However, towards the end of the month, on the 28th, restrictions were increased again - including mandatory mask wearing in shops and on public transport in England - due to fears over the newly detected Omicron variant observed in viral genome sequencing performed in South Africa. Two cases of the new variant had previously been detected in the UK. The following day saw significant expansion to the vaccine rollout including the introduction of second doses for 12 to 15 year olds, third doses for younger adults and fourth doses for people with certain health problems. Health officials encouraged the public to limit social contact and get vaccinated. Some scientists fear Boris Johnson is not doing enough to discourage socialising over Christmas and this could lead to a surge in infections in the new year.

== Winter 2021–22: Omicron wave ==

=== December 2021: Omicron proliferates, "Plan B" restrictions ===

On 3 December the first recorded Welsh case of the Omicron variant of the virus was detected. The following day, it was announced that GP surgeries in England would be enabled to defer certain routine health checks and minor surgeries until the end of March, in an effort to help accelerate booster vaccination rollout. By the 7th, 437 Omicron cases had been reported, with the government stating that the variant showed signs of increased transmissibility as compared to the Delta variant. The day prior, many news outlets reported a prediction that Omicron could become the dominant UK variant within a matter of weeks.
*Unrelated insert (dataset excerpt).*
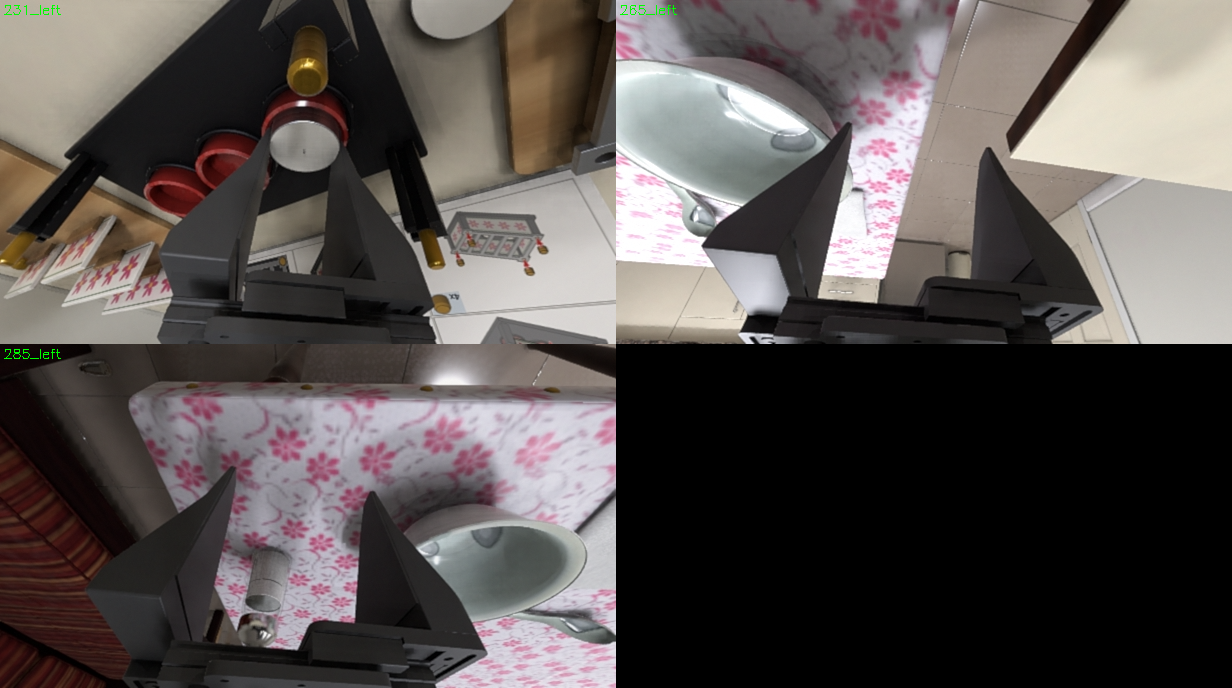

On 8 December a suite of new "Plan B" COVID-19 response restrictions were announced in a government press conference to be phased in over the following week. These included remote work recommendations, mandatory face masks in most indoor public venues, and a requirement for people to present an NHS COVID Pass (for England and Wales), negative lateral-flow test, or equivalent Scottish or Northern Irish "Covid passports" to gain entry to certain densely populated venues.

On 10 December the UK Health Security Agency released a briefing that reported findings that the Omicron variant could reduce the efficacy of vaccines, citing a "20- to 40-fold reduction in neutralising activity by
Pfizer 2-dose vaccinee sera for Omicron compared to early pandemic viruses", and "at least 10 fold loss of activity when compared to Delta". However, the briefing also reported that a booster jab could increase vaccine efficacy in the short term to "70 to 75%", leading to increased calls for more booster jab uptake. On the 12th, the education secretary Nadhim Zahawi stated that the first hospital admissions from Omicron in the UK were occurring, and that "a third" of new cases in London could be attributed to the variant. On the 13th, the UK announced its first confirmed death from Omicron. The Prime Minister also announced that a new target was being set to bring forward the date by which all adults would be offered a booster jab to the end of the month, alongside increased rollout measures to help achieve this goal.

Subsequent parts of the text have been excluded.